PROFESSOR DANIEL KELLY

Professor Daniel Kelly holds the Chair of Tissue Engineering at Trinity College Dublin. He received his BAI degree (Baccalaureus in Arte Ingeniaria, Latin for Bachelor in the Art of Engineering) from Trinity College Dublin, and then completed an MSc and a PhD in the field of Biomedical Engineering. After working in the medical device industry, he joined the School of Engineering in Trinity College as a lecturer in 2005. In 2008 he was the recipient of a Science Foundation Ireland President of Ireland Young Researcher Award. In 2009 he received a Fulbright Award to take a position as a Visiting Research Scholar at the Department of Biomedical Engineering in Columbia University, New York. He is the recipient of three European Research Council awards (Starter grant 2010; Consolidator grant 2015; Proof of Concept grant 2017). He was elected a fellow of Trinity College Dublin in 2010 and was promoted to his current chair in 2017.

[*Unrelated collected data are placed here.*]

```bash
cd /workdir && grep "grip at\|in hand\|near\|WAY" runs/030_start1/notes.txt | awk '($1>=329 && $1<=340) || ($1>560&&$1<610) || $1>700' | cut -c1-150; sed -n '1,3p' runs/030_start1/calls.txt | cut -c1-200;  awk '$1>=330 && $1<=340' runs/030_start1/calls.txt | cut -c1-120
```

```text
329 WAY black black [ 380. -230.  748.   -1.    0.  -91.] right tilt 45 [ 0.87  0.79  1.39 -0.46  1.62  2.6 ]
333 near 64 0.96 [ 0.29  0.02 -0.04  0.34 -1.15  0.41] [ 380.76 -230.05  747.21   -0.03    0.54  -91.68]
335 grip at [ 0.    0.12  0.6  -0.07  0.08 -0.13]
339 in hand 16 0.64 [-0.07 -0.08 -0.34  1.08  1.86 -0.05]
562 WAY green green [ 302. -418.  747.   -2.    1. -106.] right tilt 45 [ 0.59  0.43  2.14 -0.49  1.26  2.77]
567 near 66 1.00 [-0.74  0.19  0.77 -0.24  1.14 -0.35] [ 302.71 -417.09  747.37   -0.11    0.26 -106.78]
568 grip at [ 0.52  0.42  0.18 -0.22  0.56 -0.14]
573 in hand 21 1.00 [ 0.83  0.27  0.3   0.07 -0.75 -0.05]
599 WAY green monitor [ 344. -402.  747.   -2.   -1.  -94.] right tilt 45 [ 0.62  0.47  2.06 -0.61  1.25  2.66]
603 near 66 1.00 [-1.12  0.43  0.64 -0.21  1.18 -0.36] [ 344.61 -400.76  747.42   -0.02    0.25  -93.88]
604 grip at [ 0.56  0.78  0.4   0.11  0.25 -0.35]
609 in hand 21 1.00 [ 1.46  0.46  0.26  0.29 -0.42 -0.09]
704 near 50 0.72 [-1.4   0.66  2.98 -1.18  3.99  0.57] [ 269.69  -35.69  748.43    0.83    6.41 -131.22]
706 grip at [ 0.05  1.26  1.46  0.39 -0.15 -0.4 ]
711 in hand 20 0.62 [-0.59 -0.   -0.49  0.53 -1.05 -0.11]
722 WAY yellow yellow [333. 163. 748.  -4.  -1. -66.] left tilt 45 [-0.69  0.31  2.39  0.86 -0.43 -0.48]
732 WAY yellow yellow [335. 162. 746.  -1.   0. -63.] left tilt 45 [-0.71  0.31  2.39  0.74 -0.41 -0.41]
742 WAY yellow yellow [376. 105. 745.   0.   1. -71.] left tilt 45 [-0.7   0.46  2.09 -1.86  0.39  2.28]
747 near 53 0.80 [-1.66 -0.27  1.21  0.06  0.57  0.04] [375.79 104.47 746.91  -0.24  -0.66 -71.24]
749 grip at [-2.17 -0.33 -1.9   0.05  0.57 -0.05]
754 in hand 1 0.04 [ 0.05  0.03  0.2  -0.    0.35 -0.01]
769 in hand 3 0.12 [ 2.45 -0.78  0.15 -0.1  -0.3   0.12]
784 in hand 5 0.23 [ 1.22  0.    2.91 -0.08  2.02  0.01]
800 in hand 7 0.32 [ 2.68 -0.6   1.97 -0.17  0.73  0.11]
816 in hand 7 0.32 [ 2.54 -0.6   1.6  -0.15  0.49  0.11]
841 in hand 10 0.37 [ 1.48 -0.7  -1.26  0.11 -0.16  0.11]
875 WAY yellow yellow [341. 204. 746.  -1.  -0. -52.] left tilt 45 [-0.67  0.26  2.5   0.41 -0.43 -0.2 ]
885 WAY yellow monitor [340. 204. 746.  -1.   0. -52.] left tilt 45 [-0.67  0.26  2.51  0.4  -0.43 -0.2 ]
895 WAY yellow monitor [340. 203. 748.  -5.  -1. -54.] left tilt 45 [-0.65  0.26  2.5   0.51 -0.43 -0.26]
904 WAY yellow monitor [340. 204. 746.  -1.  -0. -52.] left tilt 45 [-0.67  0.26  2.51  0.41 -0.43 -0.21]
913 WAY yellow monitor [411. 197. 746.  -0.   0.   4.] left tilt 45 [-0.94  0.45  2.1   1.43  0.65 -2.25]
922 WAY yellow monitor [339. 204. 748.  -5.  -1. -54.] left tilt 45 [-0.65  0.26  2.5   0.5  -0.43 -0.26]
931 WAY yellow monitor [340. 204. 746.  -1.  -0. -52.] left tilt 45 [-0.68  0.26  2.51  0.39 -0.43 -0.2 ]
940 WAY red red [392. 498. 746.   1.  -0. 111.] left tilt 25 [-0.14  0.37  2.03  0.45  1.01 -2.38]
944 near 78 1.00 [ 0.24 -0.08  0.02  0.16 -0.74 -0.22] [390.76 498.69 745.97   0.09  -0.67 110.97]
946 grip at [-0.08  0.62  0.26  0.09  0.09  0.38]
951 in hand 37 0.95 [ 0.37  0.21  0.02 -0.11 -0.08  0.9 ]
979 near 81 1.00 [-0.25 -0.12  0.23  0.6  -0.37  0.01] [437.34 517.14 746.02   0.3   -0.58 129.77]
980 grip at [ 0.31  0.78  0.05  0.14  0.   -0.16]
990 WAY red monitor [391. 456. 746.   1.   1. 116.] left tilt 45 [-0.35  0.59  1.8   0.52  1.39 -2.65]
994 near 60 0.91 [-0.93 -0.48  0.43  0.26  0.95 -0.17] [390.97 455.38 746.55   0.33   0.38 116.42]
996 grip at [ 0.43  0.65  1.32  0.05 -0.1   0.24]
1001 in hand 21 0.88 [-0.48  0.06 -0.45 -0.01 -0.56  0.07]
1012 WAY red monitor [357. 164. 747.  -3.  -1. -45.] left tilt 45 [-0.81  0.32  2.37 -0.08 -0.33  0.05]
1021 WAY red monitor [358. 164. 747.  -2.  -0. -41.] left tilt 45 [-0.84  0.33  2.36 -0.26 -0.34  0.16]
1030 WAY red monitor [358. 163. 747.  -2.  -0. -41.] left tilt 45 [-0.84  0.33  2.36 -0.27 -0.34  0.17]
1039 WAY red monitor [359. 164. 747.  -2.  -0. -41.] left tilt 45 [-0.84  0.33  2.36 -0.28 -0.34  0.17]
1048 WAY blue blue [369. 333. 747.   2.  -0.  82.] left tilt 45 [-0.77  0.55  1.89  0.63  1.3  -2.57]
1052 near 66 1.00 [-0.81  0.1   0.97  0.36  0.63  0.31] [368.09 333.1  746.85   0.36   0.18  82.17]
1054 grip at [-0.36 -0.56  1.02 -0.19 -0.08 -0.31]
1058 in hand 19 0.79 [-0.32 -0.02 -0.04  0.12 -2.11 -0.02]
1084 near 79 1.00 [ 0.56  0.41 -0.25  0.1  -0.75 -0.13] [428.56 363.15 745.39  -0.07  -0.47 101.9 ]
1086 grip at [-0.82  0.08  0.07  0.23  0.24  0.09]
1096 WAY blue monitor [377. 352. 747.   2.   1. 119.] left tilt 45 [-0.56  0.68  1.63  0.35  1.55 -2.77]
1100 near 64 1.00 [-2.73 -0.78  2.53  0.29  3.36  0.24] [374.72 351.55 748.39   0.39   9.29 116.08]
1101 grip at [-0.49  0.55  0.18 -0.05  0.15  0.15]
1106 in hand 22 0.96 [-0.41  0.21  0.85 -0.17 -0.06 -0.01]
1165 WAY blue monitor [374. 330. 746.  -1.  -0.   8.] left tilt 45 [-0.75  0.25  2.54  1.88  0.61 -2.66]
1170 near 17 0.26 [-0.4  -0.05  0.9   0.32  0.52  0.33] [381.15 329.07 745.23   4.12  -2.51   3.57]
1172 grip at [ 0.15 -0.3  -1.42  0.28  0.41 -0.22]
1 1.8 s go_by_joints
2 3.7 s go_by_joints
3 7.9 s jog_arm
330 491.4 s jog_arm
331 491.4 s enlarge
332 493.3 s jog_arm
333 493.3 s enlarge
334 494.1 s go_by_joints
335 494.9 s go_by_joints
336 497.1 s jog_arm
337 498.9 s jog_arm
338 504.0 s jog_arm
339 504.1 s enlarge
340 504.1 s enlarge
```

Prof. Kelly leads a large multidisciplinary musculoskeletal tissue engineering group based in the Trinity Centre for Bioengineering. The goal of his laboratory is to understand how environmental factors regulate the fate of adult stem cells. This research underpins a more translational programme aimed at developing novel tissue engineering and 3D bioprinting strategies to regenerate damaged and diseased musculoskeletal tissues. To date he has published over 145 articles in peer-reviewed journals and secured over €15 million in research funding.
Prof Kelly is currently head of the Department of Mechanical and Manufacturing Engineering and director of the Trinity Centre for Bioengineering. He is also the current director of the undergraduate Biomedical Engineering programme within the School of Engineering. He is also one of the founding Principal Investigators of the Advanced Materials and Bioengineering Research (AMBER) centre, where he currently leads the Biomaterials platform.
Throughout his academic career, Prof. Kelly has taught thousands of students on topics including solid mechanics, biomechanics, materials engineering and cell and tissue engineering. He has mentored 8 postdoctoral researchers and supervised 17 PhD students to completion; these lab alumni now work in industry and academia in the US, Africa, India and throughout Europe.
Prof. Kelly lives in Bray, Co. Wicklow with his wife Catherine and children Ben (11) and Sadhbh (9). In his spare time he enjoys playing golf and walking his dog along the seafront in Bray and along Mullaghmore beach.